Figure 5:. RasGRP1 overexpression drives spontaneous bone marrow colony formation and S6 signaling.

(A) BM CFU analysis in cytokine-poor (M3231) medium. supplemented with either GM-CSF (GM-CFU) or IL-7 (PreB-CFU). Representative images following 7 days of incubation (100 μm Scale bar). Original magnification 10X. Schematic of baseline signaling assays in whole BM. (B) Clonogenic (CFU) potential of RoLoRiG^+/+Mx1CRE^- and RoLoRiG^+/+Mx1CRE⁺ cells grown in M3231 with 0.01 ng/ml of GM-CSF and inhibitors: GDC0941 (0.1μM), U0126 (5μM) and Rapamycin (0.1μM) (n>4). (C) Clonogenic (PreB-CFU) potential of RoLoRiG^+/+Mx1CRE^- and RoLoRiG^+/+Mx1CRE⁺ cells using 0.1, 1 and 10 ng/ml of IL-7 (n>3). (D) Analysis of baseline p-STAT3 (Y705), p-STAT5 (Y694), p-AKT (S473), p-ERK (T202/Y204), and p-S6 (S235/S236) signals in RoLoRiG^+/+Mx1CRE^- and RoLoRiG^+/+Mx1CRE⁺ total BM, immediately fixed after isolation. Mean fluorescence intensity is depicted by the numerical value. Data is representative of four independent experiments.

Figure 6:. Increased fitness in Native hematopoiesis in RoLoRiG^+/+ mice.
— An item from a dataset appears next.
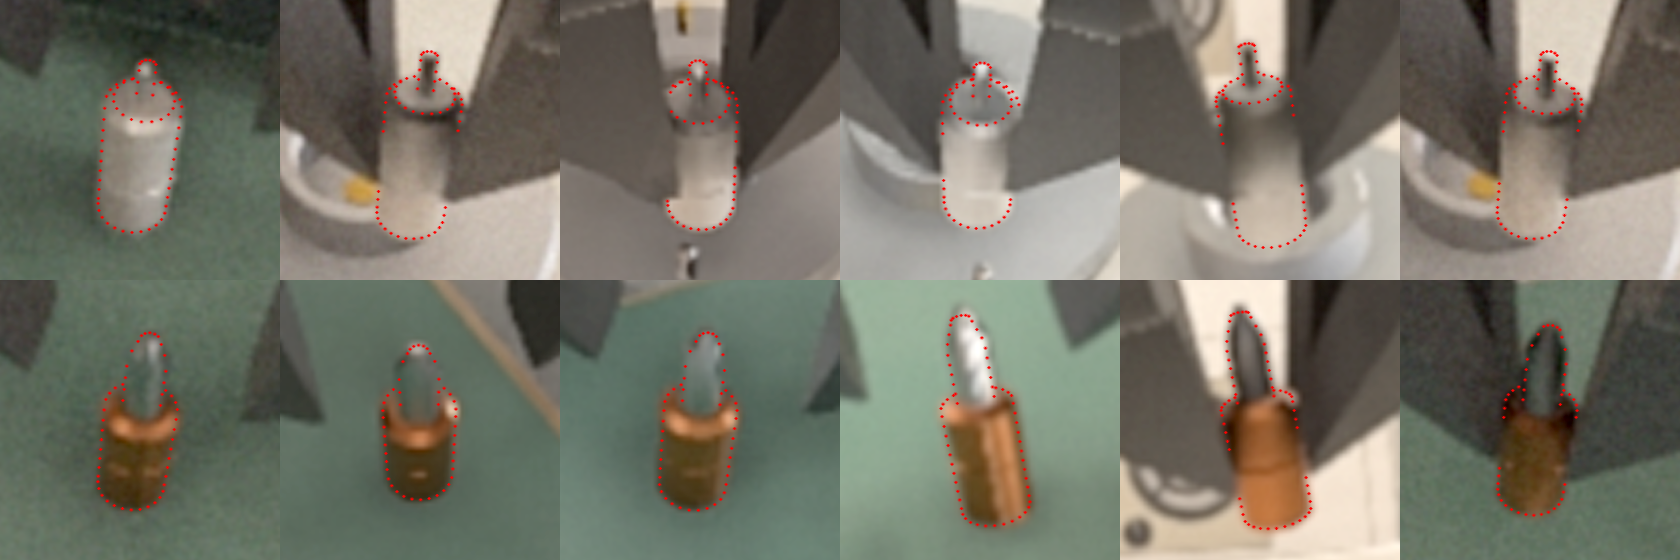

(A) Percentage of LSK in the BM of RoLoRiG^+/+Mx1CRE^- or RoLoRiG^+/+Mx1CRE⁺ mice (n>18). In panel 6A and all subsequent panels in figure 6, data are presented as mean ± SEM. Each symbol represents a single mouse. *p<0.05, **p<0.01, ***p<0.001. (B-F) Percentage of specific developmental stages in the BM RoLoRiG^+/+Mx1CRE^- or RoLoRiG^+/+Mx1CRE⁺ mice, analogous to the developmental gating scheme used in Figure 3. (G) Inclusion of the ires-EGFP cassette allows for specific assessment of the GFP⁺ fraction within each of the hematopoietic subsets within the BM. (H-K) Proportions of GFP⁺ cells within in RoLoRiG^+/+Mx1CRE⁺ mice with or without pIpC injection. (H. LSK; I. MPP, ST-HSC and LT-HSC cells; J. CLP cells; K. MEP, GMP and CMP cells.

Figure 7:. Co-insertion table of SL3-3 leukemia virus insertions.

SL3–3 leukemia virus insertions that resulted in T-ALL in mice were mapped against each other to understand the relationship between the top 8 SL3–3 insertion sites.